Clarity doesn’t pollute, but making hydrogen can: 95% is made from natural gas, which has a carbon footprint, though smaller than oil’s. Hydrogen also can be extracted from water, but that process requires lots of electricity.
Plenty of work remains, but Clarity’s satisfying to drive and previews a delightful hydrogen future.
Honda FCX Clarity
• What? Limited-production, midsize, front-wheel-drive, four-door, four-passenger sedan powered by electricity from a hydrogen fuel cell backed up by lithium-ion battery pack.
• When? First was delivered July 25 in Southern California, where public hydrogen filling stations make a hydrogen car feasible.
• Where? Built at Tochigi, Japan.
• Why? To field-test production hydrogen cars in customers’ hands.
• How much? Leased for $600 a month for three years.
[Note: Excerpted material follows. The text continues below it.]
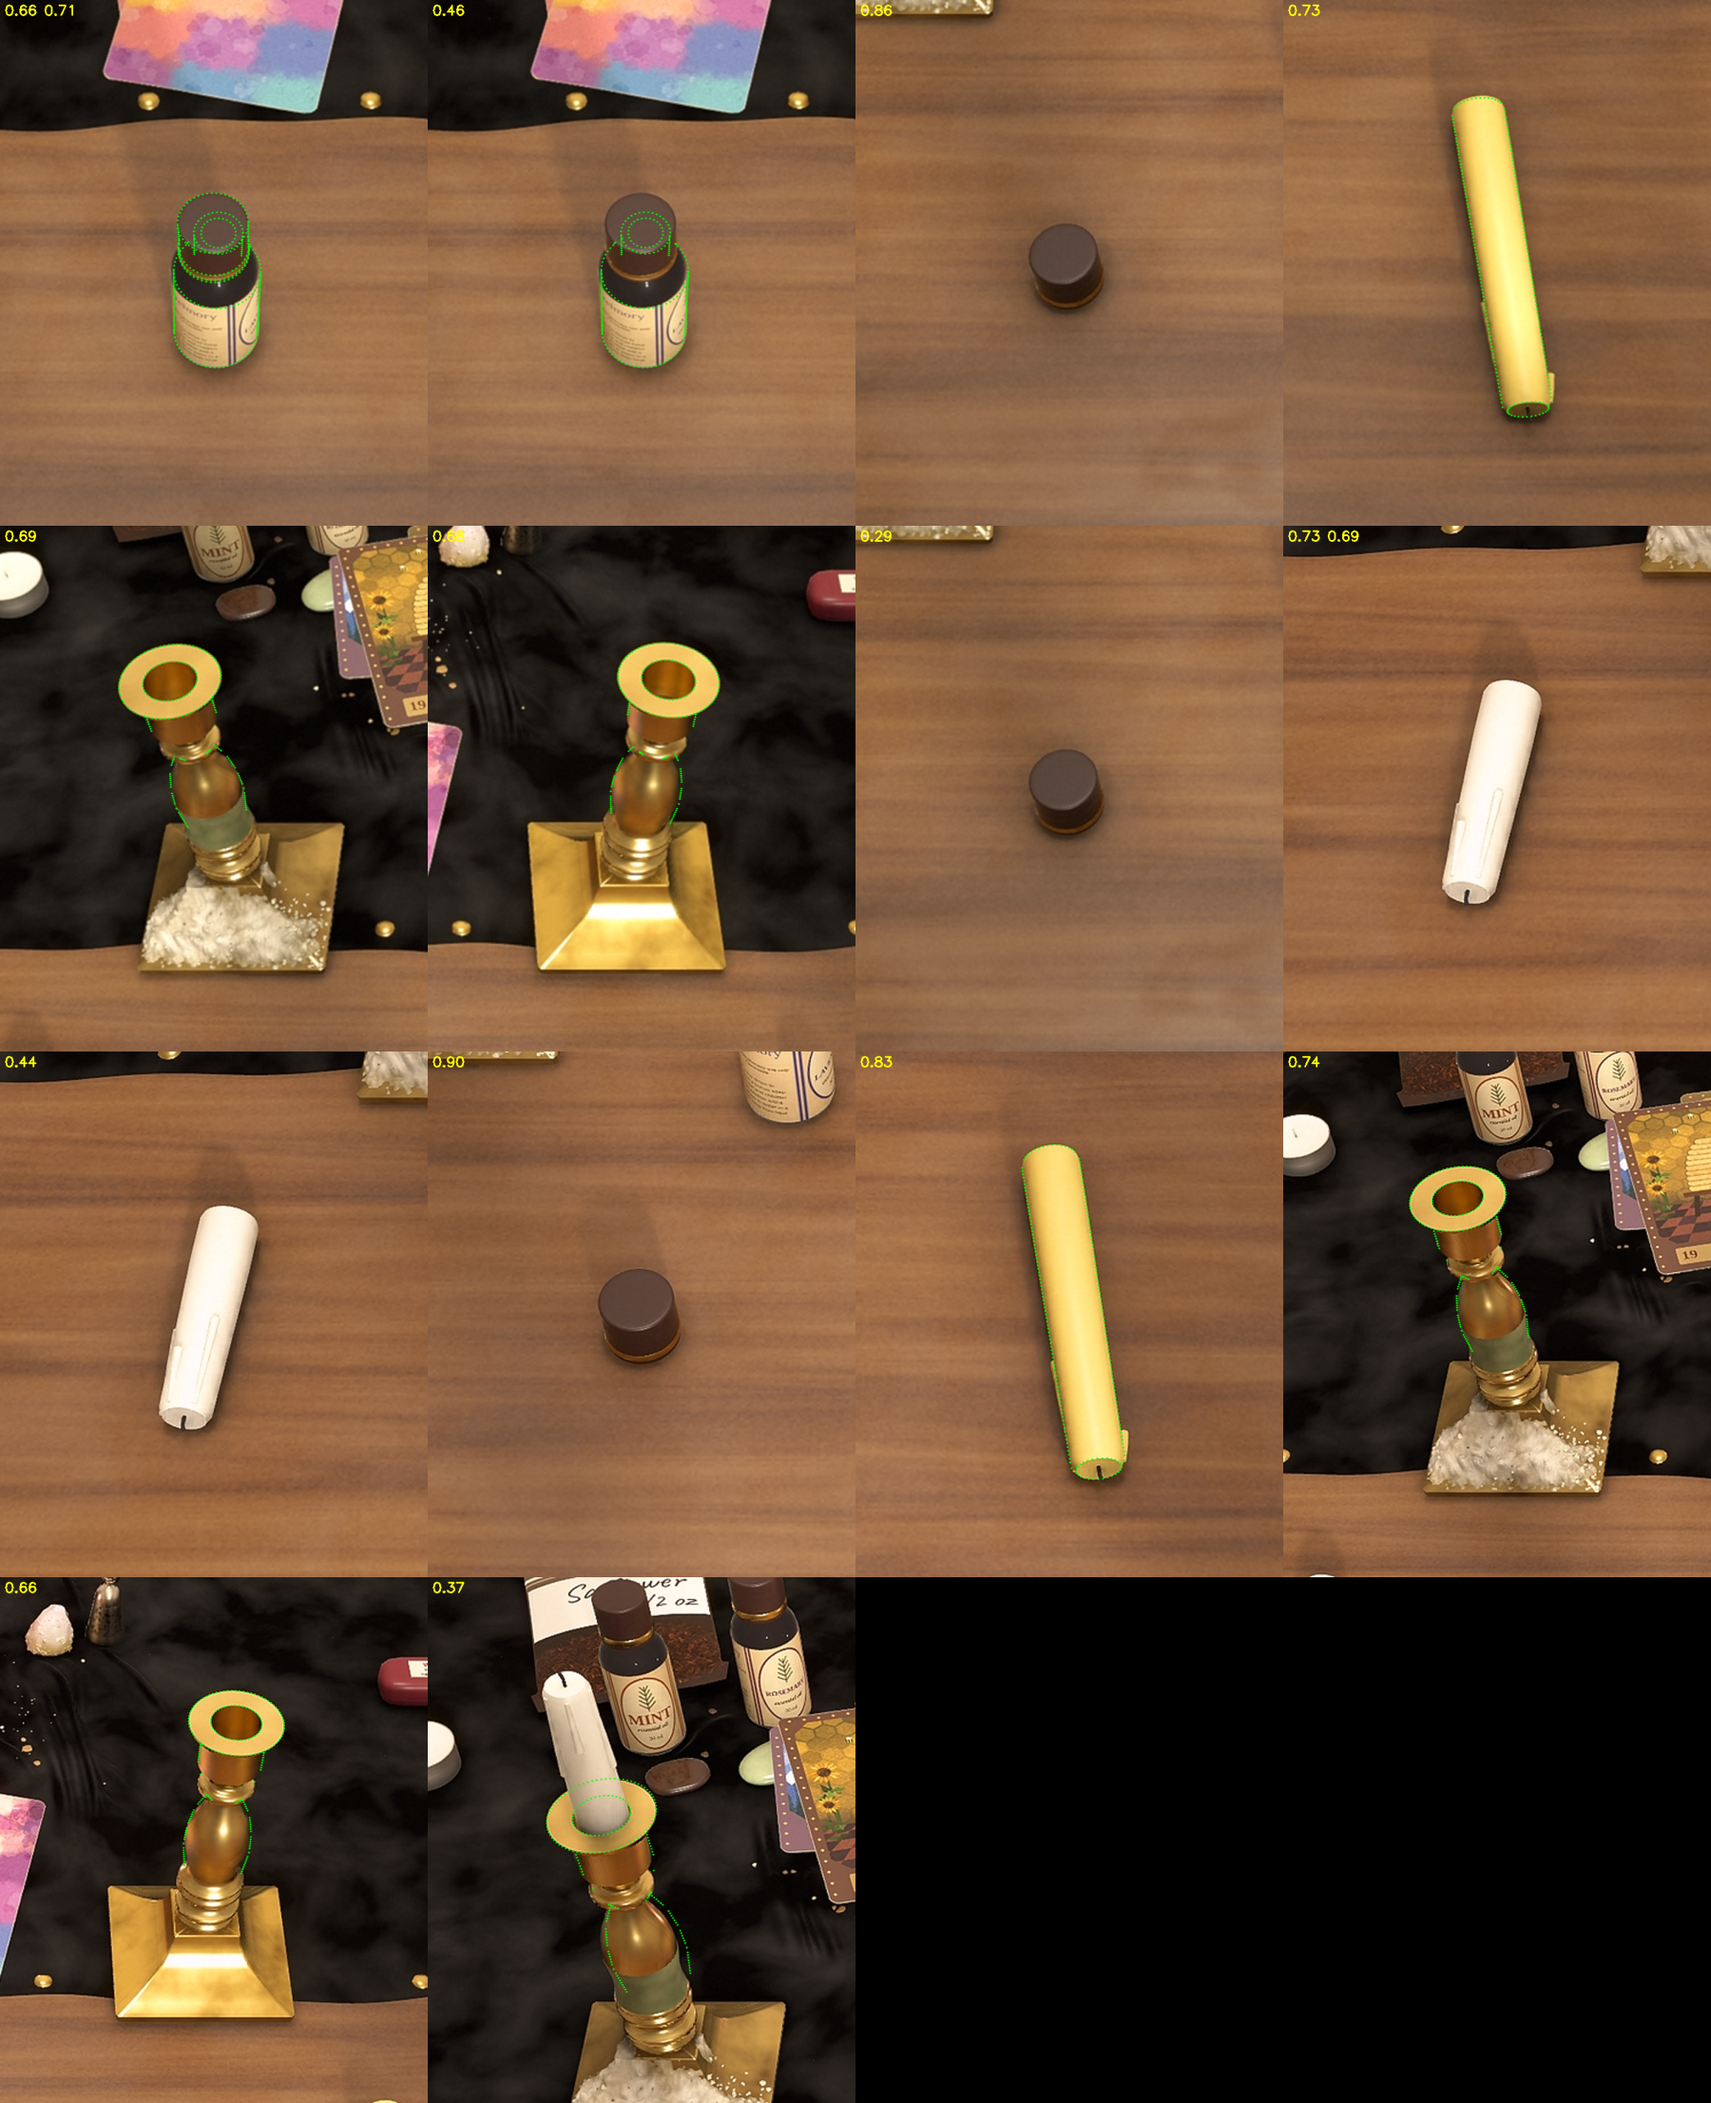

• How many? About 200 the next three years, most in the U.S. a few in Japan.
• How potent? Electric motor is rated 134 horsepower, 189 pounds-feet of torque. Lithium-ion battery pack is rated 288 volts.
• What’s missing? Power seats, sunroof, leather, auto on/off headlights. Otherwise loaded.
• How big? Four inches shorter than Honda Accord, about 200 lbs. heavier, otherwise similar. Clarity is 190.3 inches long, 72.7 in. wide, 57.8 in. tall on a 110.2-in. wheelbase. Weighs 3,582 lbs.
Passenger volume is listed as 100.8 cubic feet.
Trunk: 13.1 cubic feet including under-floor storage well. Carries up to 700 pounds of people, cargo.
• How thirsty? Rated 77 miles per kilogram of hydrogen in town, 67 on the highway, 72 in combined driving.
That equates to 79/68/74 mpg of gasoline, according to Honda.
Regular-production test car’s trip computer showed 61 mpkg in suburban driving.
Tank holds 4.1 kg hydrogen compressed at 5,000 lbs. per square inch.
• Overall: System whines annoyingly (much like an auto journalist), but mainly the car’s a peach.